Subject Area Human Cognitive and Systems Neuroscience
Term from 2011 to 2019
Project identifier Deutsche Forschungsgemeinschaft (DFG) - Project number 197448800
 
The ability to detect and respond to motivationally relevant information is crucial for survival. While the dopaminergic mesolimbic system, including substantia nigra / ventral tegmental area and nucleus accumbens, has long been associated with reward learning, recent evidence shows that it also codes aversive events. Although this points towards a much more general role in salience processing, it remains unclear whether the mesolimbic system follows a unified coding strategy in aversive and appetitive learning.
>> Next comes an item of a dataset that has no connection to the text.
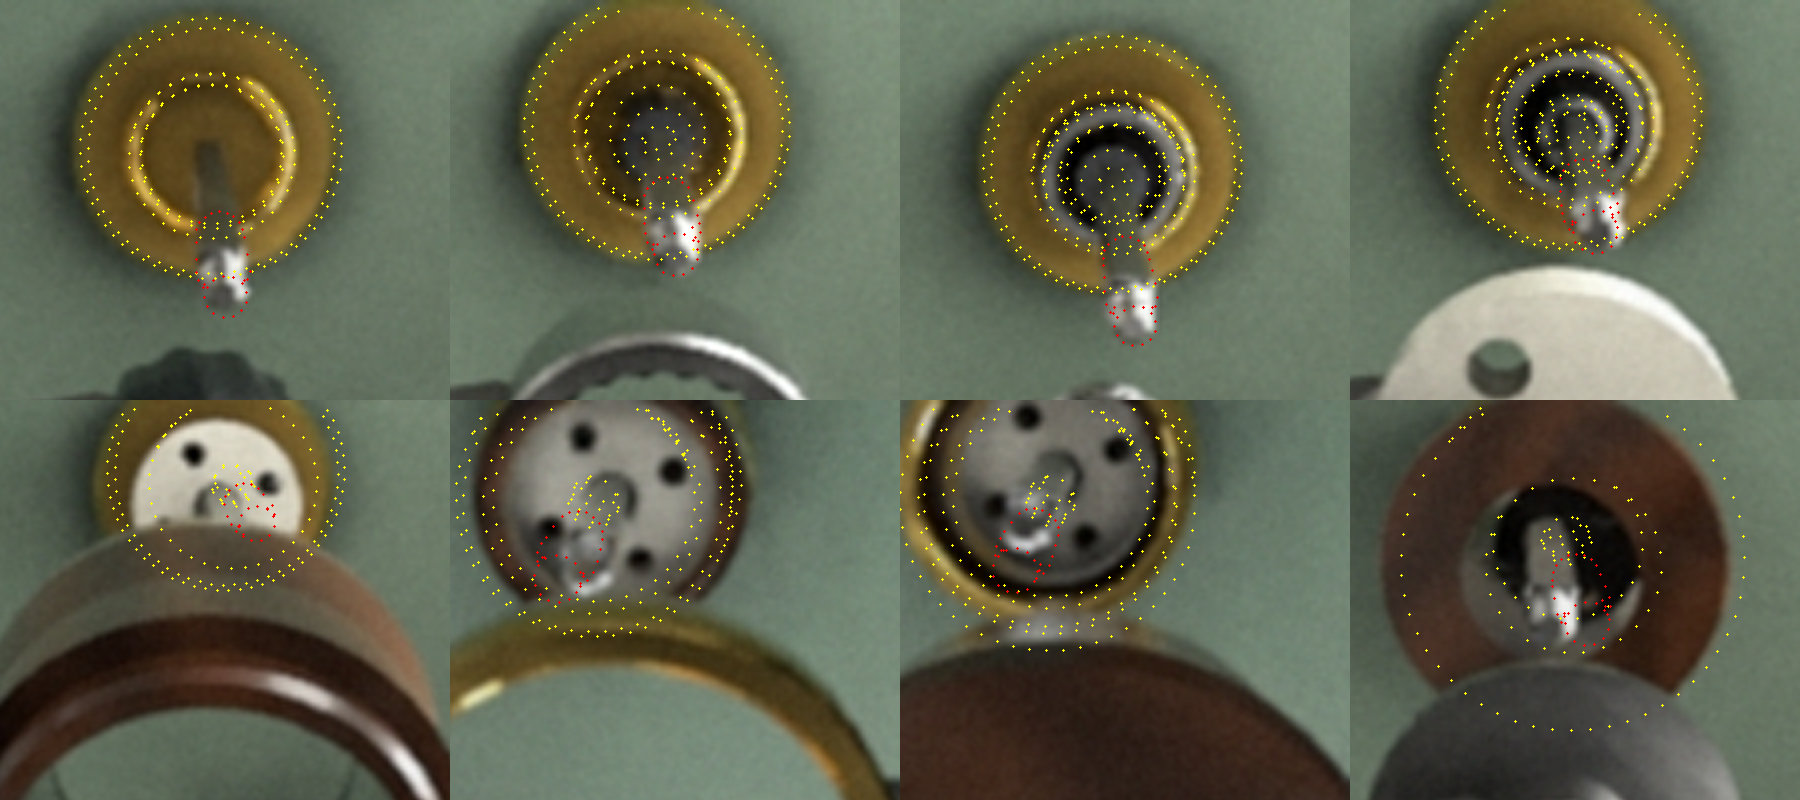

On the basis of my previous studies, I plan to address this apparent gap in our understanding of basic learning mechanisms by using intracranial recordings in humans (iEEG) as well as combined EEG/fMRI together with psychopharmacology and behavioral tests. This multimodal approach allows a characterization of the underlying neural processes with high temporal and spatial resolution and it offers direct conclusions regarding the role of dopamine. As such, this work will give new and important insights into the functional properties of the human mesolimbic system in aversive learning. From a more clinical perspective, it might allow us to establish new markers of how the healthy brain predicts and adapts to painful stimulation, which is altered in patients suffering from chronic pain.